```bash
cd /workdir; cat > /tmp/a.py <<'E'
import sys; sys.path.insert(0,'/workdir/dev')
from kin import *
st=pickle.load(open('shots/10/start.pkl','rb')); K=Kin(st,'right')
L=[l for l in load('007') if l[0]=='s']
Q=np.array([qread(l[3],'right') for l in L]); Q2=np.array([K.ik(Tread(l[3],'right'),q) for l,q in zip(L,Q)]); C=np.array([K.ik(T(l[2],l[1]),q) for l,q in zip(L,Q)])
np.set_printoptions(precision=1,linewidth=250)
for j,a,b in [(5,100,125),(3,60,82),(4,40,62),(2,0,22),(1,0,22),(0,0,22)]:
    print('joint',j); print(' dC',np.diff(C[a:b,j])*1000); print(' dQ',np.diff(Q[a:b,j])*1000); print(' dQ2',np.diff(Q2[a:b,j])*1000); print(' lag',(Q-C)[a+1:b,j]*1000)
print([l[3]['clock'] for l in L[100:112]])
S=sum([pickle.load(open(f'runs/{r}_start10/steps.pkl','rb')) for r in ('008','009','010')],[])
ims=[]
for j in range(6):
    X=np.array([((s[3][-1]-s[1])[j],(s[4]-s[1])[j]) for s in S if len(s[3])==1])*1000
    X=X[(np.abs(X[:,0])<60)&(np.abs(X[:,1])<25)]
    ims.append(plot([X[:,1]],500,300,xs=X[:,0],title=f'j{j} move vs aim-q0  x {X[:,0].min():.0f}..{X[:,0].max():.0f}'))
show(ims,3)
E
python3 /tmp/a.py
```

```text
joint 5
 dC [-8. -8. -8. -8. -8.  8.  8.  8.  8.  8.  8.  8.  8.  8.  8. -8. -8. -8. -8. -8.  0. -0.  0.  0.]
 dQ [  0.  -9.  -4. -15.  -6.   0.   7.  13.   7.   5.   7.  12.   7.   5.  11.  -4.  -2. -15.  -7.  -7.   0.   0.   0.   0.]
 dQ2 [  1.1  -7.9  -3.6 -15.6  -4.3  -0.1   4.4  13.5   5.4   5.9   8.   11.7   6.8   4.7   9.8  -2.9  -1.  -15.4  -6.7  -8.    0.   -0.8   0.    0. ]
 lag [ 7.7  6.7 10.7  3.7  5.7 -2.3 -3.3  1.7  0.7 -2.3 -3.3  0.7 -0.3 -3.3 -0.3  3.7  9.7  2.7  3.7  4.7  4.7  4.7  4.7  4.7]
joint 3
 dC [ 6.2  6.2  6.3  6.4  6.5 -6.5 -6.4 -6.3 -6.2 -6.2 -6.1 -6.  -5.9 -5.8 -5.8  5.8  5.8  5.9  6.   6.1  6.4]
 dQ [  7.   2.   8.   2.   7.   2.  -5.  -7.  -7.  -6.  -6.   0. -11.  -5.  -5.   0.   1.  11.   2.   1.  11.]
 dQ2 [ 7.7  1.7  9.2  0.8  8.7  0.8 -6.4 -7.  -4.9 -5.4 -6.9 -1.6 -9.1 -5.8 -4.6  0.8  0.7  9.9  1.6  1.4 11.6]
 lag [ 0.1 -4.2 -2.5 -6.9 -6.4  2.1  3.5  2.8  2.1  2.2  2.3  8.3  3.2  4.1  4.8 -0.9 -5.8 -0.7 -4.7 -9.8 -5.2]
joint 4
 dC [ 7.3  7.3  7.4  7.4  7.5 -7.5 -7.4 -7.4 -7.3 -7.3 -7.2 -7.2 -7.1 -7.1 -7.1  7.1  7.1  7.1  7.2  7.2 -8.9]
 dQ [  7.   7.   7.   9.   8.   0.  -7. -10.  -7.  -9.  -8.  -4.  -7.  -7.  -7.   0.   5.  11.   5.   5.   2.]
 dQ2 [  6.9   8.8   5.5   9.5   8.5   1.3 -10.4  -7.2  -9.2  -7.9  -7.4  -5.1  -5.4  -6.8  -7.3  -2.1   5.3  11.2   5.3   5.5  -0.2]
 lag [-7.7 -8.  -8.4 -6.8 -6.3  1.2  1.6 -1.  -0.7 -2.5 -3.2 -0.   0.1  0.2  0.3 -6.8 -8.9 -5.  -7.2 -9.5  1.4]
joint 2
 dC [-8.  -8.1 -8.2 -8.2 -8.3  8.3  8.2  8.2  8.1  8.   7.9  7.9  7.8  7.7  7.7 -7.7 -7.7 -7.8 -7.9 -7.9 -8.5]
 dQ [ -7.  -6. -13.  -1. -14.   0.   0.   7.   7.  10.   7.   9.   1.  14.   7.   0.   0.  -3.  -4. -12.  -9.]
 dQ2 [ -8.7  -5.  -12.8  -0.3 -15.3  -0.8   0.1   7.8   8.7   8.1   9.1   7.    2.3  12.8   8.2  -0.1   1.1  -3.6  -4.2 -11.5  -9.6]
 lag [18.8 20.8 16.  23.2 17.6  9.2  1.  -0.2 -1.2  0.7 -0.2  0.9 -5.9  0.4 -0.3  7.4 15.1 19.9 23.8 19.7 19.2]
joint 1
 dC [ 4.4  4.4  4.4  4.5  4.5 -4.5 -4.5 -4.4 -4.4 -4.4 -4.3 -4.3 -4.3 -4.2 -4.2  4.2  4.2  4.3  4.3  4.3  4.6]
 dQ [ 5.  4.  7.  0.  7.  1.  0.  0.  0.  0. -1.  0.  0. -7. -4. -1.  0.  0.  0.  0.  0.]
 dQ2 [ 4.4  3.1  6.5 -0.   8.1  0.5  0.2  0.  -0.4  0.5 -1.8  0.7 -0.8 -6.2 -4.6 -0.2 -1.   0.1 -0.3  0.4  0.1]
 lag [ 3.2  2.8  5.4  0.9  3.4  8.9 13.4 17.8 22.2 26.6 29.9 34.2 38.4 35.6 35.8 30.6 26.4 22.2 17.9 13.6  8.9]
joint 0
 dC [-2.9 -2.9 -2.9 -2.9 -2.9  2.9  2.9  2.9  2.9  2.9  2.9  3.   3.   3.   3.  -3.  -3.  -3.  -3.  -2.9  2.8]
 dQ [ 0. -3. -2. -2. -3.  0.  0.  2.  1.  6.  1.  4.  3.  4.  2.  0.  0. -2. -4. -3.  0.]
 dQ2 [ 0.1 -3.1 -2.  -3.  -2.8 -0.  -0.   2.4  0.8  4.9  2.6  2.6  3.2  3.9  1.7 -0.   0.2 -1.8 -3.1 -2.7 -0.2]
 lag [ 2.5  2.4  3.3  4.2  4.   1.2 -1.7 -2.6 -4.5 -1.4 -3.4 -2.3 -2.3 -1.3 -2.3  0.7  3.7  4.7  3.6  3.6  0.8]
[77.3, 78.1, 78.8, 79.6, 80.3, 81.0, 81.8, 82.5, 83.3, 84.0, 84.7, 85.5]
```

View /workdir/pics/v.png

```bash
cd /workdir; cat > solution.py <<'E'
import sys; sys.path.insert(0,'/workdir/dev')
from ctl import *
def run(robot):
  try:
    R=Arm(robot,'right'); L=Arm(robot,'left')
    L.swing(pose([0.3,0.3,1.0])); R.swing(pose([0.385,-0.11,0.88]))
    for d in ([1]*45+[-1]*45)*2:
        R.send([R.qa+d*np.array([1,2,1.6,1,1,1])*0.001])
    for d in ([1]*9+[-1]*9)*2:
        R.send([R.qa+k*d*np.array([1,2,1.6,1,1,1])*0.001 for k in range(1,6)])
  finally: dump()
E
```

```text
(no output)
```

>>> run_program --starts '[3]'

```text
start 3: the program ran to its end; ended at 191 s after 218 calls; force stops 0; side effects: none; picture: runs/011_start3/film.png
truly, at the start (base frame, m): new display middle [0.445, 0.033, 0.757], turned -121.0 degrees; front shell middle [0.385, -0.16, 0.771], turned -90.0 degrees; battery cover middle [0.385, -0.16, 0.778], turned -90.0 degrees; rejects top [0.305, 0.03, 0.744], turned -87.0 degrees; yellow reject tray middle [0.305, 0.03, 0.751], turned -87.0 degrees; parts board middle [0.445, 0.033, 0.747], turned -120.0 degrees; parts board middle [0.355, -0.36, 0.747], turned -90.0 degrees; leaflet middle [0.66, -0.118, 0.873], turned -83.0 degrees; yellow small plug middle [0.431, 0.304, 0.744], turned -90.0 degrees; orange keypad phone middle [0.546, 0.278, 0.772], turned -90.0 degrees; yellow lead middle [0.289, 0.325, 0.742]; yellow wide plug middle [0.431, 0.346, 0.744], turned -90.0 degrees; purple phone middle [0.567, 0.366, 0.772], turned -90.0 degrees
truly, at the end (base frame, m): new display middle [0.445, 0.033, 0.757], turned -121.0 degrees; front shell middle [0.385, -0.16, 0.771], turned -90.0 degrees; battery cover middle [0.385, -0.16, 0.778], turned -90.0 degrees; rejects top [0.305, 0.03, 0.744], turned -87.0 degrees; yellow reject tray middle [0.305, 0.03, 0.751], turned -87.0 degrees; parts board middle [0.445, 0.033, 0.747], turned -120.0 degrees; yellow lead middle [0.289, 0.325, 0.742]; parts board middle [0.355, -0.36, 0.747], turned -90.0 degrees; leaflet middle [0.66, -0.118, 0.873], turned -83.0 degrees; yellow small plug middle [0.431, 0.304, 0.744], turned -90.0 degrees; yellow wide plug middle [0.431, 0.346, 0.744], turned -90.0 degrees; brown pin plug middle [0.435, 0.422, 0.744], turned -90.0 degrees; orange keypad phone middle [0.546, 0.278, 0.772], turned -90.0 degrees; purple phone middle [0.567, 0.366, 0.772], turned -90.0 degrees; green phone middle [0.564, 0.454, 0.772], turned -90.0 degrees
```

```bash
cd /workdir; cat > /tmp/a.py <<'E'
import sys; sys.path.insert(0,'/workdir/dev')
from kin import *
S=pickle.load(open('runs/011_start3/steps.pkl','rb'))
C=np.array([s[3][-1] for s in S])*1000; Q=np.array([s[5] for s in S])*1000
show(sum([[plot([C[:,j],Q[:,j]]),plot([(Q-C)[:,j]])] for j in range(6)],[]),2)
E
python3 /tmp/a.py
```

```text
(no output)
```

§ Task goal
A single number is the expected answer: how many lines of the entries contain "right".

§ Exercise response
3